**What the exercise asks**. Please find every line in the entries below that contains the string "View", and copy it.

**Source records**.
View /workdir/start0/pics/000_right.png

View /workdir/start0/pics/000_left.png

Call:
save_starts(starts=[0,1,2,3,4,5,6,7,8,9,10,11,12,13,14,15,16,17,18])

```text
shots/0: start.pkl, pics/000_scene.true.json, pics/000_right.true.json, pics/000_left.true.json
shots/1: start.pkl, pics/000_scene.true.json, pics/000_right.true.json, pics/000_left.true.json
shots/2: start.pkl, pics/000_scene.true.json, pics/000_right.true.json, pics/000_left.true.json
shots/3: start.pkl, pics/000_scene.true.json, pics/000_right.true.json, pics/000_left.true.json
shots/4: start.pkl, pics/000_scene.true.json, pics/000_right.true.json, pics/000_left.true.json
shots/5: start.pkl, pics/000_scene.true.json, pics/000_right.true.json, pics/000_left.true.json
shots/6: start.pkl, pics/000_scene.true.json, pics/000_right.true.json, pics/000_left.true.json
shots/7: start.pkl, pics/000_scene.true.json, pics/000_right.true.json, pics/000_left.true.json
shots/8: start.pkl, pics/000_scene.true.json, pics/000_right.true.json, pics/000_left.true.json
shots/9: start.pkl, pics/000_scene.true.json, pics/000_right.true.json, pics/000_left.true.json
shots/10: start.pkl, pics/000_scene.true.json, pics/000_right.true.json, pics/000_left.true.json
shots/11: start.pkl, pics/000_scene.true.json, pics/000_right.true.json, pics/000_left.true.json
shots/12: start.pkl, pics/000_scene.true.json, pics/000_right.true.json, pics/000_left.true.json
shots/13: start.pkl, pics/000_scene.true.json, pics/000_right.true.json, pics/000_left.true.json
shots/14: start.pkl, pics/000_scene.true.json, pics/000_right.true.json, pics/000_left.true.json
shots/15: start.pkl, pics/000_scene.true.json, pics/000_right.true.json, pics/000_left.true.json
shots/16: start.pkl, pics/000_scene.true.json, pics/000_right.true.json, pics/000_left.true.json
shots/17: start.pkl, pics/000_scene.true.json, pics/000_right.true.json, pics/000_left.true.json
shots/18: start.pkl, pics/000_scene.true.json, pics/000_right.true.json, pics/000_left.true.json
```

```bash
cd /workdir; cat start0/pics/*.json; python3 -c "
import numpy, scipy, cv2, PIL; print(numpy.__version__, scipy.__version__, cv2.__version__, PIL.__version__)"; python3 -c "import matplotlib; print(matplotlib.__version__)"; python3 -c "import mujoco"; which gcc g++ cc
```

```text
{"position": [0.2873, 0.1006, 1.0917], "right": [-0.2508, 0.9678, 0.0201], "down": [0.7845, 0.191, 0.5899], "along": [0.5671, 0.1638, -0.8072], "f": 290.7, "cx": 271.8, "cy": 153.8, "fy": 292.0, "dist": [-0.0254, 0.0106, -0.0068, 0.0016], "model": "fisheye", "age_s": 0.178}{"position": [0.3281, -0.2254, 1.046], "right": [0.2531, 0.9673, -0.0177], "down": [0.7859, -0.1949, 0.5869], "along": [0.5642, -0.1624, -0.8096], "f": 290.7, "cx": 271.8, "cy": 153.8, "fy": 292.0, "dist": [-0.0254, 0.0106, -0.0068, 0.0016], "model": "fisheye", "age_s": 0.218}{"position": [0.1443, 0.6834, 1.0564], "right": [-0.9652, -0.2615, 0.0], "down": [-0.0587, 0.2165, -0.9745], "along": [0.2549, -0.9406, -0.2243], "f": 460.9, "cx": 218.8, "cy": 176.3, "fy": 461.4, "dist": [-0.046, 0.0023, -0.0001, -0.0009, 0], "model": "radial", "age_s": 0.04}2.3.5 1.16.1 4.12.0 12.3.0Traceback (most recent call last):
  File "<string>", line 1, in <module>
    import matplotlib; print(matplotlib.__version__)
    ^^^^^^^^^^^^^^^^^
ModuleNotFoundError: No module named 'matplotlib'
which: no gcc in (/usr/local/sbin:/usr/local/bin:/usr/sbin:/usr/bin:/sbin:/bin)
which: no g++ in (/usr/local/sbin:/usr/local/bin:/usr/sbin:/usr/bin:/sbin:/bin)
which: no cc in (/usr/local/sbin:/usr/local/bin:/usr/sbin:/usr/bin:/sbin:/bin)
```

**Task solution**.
View /workdir/start0/pics/000_right.png
View /workdir/start0/pics/000_left.png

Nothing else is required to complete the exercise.